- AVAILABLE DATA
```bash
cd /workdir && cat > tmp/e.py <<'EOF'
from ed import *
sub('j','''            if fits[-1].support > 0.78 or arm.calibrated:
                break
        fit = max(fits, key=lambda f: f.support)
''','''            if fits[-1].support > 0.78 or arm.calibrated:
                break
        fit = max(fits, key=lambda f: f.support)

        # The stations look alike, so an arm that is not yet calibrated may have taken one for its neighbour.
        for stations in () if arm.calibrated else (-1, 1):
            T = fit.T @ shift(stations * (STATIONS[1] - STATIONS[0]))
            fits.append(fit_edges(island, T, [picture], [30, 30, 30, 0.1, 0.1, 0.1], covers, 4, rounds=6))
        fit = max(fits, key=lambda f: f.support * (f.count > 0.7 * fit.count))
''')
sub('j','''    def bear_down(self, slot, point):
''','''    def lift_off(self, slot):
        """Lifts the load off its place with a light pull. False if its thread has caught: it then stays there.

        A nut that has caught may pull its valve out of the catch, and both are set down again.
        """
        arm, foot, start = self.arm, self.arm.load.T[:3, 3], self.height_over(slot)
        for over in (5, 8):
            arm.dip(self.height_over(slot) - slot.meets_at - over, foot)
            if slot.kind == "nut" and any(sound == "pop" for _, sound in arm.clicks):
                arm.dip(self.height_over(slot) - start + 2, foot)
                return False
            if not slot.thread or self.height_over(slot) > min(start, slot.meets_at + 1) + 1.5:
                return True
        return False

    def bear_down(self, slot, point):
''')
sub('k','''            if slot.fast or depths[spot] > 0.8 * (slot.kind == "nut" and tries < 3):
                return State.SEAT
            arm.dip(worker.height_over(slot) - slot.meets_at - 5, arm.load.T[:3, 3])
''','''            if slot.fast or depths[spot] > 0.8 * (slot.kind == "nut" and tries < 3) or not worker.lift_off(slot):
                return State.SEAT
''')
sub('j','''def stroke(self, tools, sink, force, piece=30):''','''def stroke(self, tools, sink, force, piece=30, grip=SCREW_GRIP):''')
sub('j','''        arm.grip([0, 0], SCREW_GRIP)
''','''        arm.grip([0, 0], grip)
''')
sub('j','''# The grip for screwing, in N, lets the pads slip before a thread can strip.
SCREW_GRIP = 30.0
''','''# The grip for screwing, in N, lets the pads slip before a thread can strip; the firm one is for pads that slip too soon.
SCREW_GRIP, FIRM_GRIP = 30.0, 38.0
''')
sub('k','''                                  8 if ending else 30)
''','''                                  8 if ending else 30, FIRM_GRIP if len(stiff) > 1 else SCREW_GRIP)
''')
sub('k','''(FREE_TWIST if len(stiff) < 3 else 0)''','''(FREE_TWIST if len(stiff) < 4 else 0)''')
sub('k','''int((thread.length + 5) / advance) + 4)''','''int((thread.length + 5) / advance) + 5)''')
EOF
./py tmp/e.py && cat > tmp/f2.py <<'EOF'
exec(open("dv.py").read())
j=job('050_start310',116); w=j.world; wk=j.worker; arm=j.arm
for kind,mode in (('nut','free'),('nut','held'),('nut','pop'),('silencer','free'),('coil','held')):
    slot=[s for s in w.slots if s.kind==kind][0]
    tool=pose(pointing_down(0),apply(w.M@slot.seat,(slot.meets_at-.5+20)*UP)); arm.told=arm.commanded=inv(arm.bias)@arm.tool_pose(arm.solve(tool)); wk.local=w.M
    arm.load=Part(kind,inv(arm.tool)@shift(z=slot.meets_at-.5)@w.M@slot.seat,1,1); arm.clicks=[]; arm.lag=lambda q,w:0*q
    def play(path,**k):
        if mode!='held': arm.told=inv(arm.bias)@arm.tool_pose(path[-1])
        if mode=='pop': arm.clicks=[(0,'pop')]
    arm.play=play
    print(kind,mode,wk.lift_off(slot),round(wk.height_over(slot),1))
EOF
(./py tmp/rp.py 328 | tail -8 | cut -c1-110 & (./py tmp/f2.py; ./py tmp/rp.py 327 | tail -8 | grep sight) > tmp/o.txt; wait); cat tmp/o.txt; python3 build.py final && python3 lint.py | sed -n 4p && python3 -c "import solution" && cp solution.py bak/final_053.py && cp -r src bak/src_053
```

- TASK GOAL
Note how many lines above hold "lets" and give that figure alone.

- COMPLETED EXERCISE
2